India has gotten the bulk of the recent spotlight, owing to the magnitude of the human crisis unfolding there… and rightly so. The World Health Organization (WHO) said on Wednesday that India alone had accounted for nearly half of all global new infections and a quarter of deaths reported in the past week. The country of nearly 1.4 billion is routinely logging around 400,000 new infections a day right now.

But they’re not alone. Throughout the region, several other countries are struggling with the worst waves of the coronavirus pandemic to date. And experts are sounding the alarm.

“The Southeast Asia region reported over 2.7 million new cases and over 25,000 new deaths, a 19% and a 48% increase, respectively, compared to the previous week,” the WHO also said on Wednesday“India is currently driving the vast majority of this upward trend.”

Covid-19 is sending India spiralling into a humanitarian crisis | Image Credit: CNBC

In South Asia, cases are spiking in Nepal, Sri Lanka, and the Maldives. And here in Southeast Asia, Indonesia, Cambodia, and Thailand are seeing the worst outbreaks in their countries since the pandemic began.

Malaysia isn’t far behind. Although the numbers here aren’t remotely on the scale of those in India or Indonesia, the new daily case count jumped again (May 7), with 4,498 infections logged, along with 22 new deaths. Though neither of these figures set a new record — both were exceeded back in February — the way the trend is moving is very unsettling.

Realistically, in every country, actual numbers are going to be considerably higher than what’s reported. And because the virus takes time to spread and then be detected, even the most accurate data will still be running one to two weeks behind the reality of the contagion.
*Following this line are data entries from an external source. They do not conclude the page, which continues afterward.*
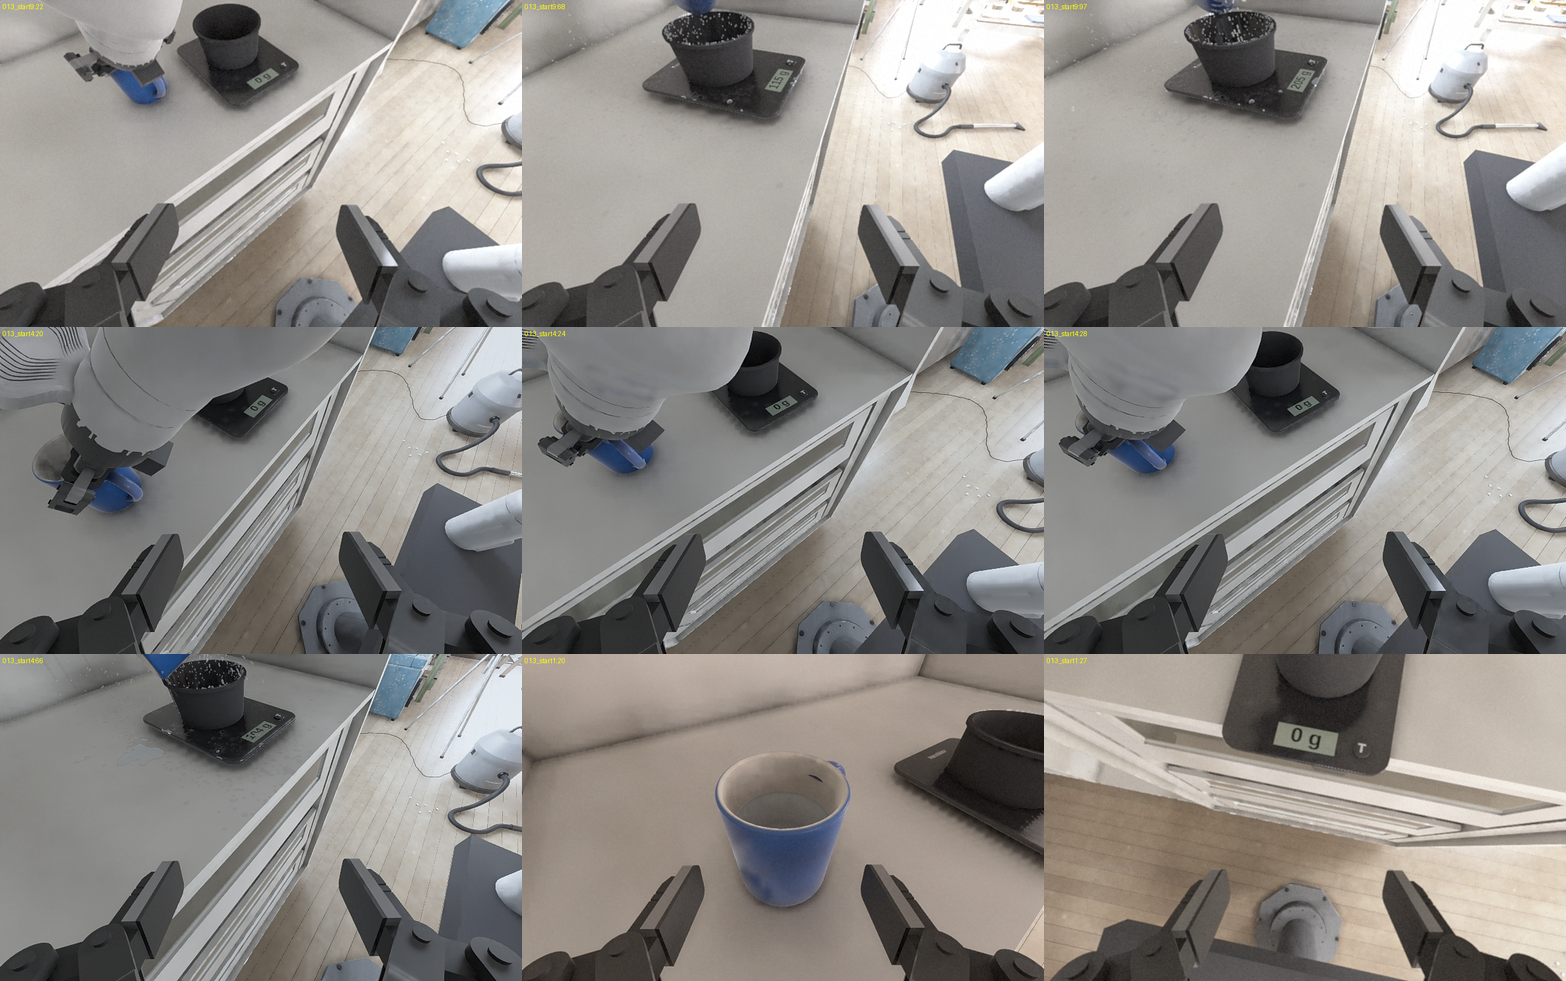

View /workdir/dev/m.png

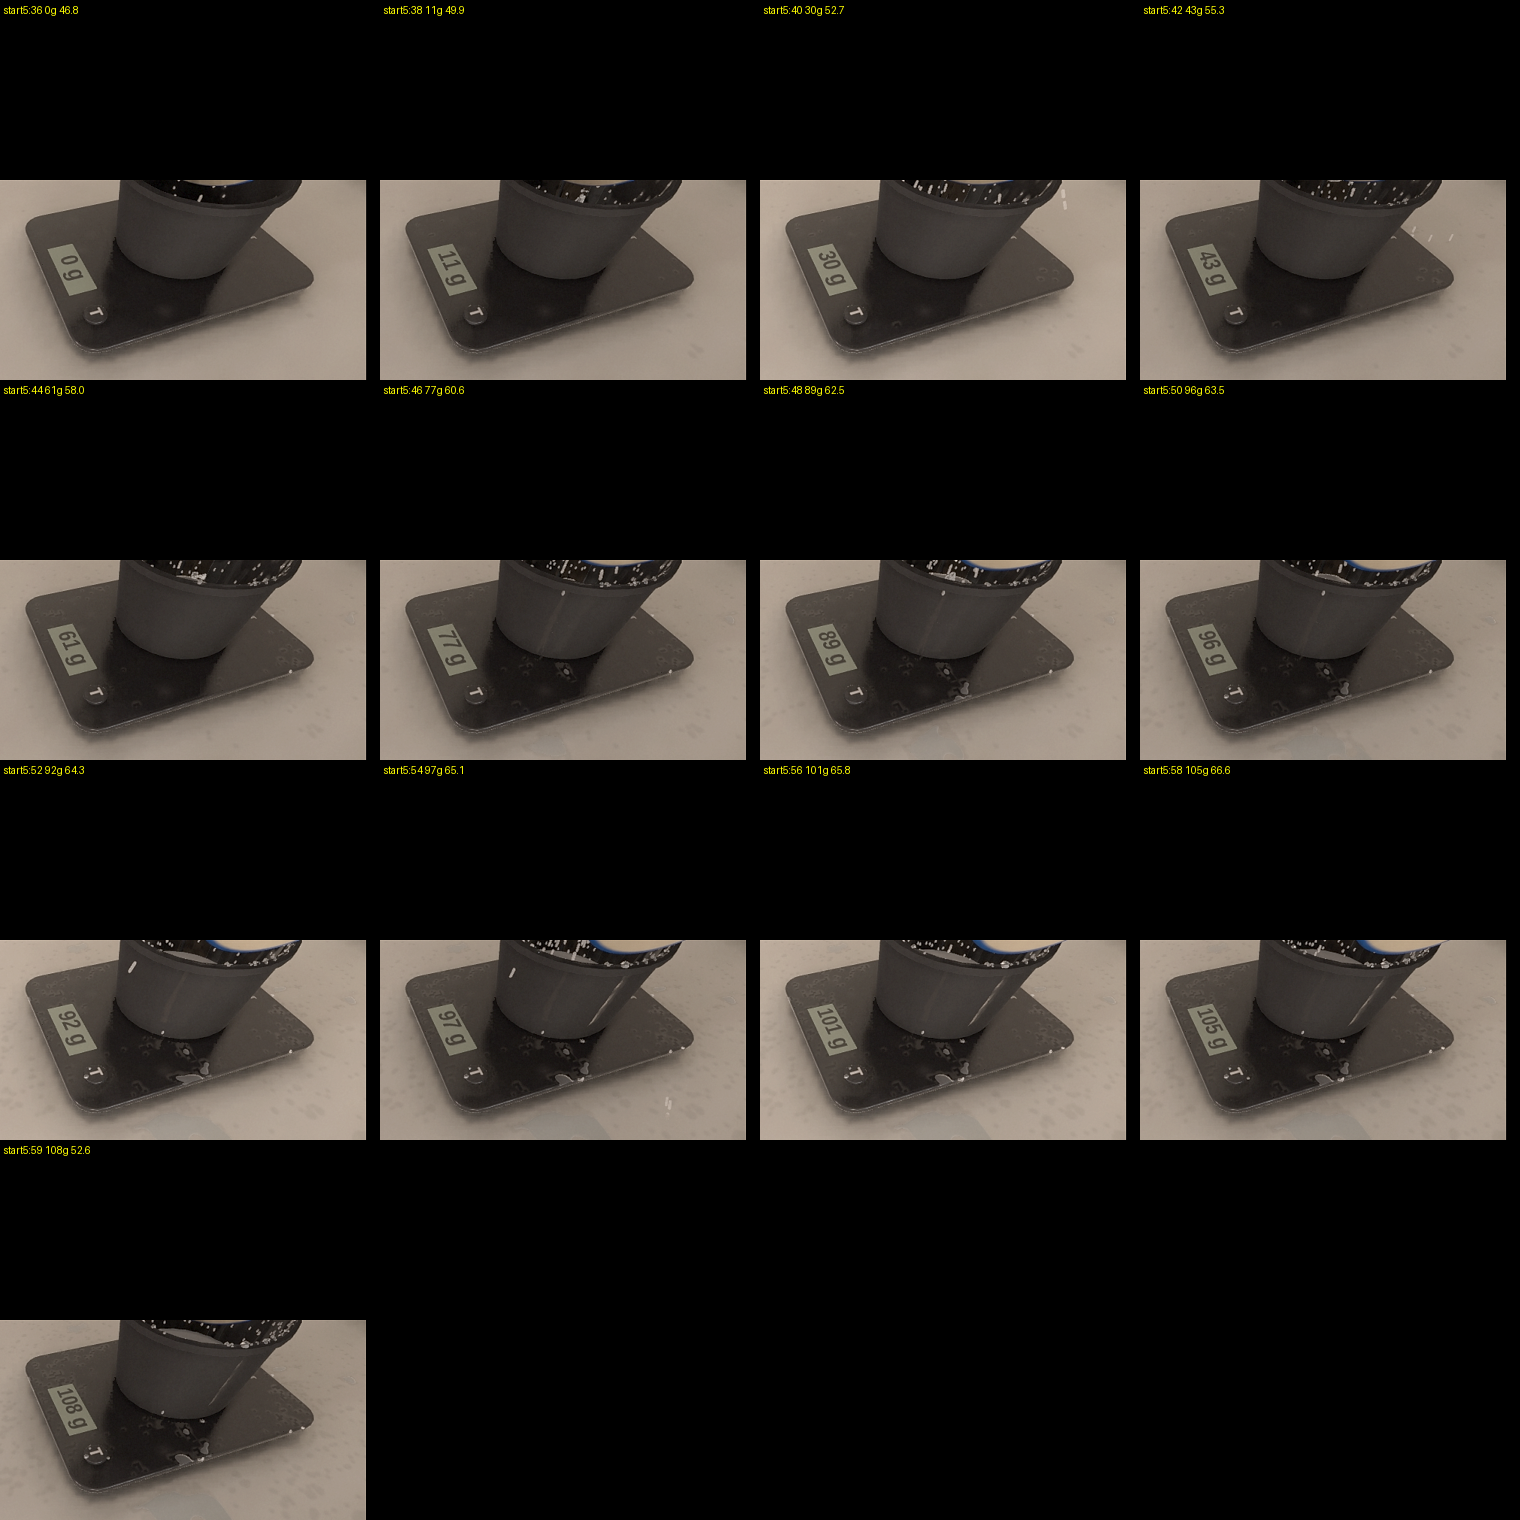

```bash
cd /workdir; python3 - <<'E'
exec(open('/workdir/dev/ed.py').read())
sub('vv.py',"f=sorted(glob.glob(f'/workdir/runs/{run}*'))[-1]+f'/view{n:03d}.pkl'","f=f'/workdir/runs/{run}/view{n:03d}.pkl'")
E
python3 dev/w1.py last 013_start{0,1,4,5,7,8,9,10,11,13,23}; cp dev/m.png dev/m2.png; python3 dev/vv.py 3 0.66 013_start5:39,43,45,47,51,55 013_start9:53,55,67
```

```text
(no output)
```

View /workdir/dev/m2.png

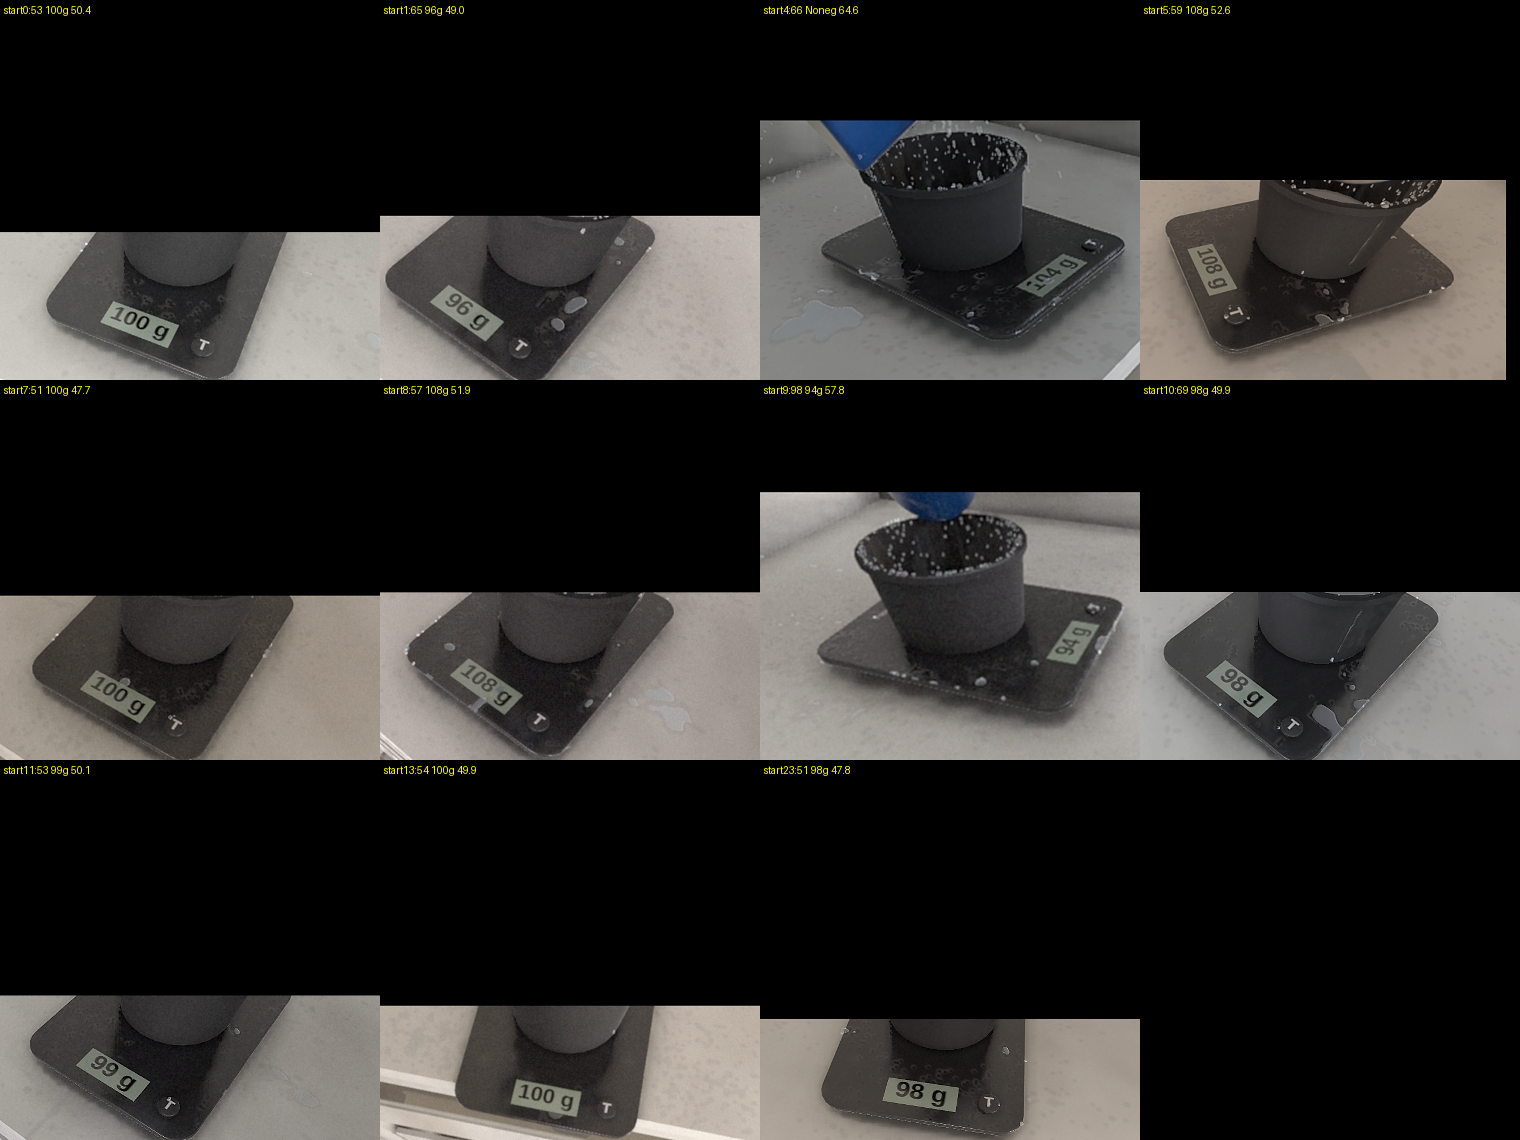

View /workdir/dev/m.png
On Wednesday, echoing the WHO’s concerns, the International Federation of Red Cross and Red Crescent Societies (IFRC) warned more must be done to minimise the tragedy unfolding across Asia.”We need to act now and we need to act fast to have any hope of containing this human catastrophe,” Alexander Matheou, the IFRC’s Asia-Pacific regional director, said in a statement. “This virus has no respect for borders and these variants are running rampant across Asia.”

NEPAL

Outside of India, Nepal is possibly facing the most catastrophic outbreak. The landlocked country is desperately poor and has mediocre infrastructure at best. Large swathes of the country have no reliable access to electricity, and even in Kathmandu, rolling blackouts are not uncommon. To say that the healthcare system is overwhelmed by the latest surge in Covid cases would be an understatement.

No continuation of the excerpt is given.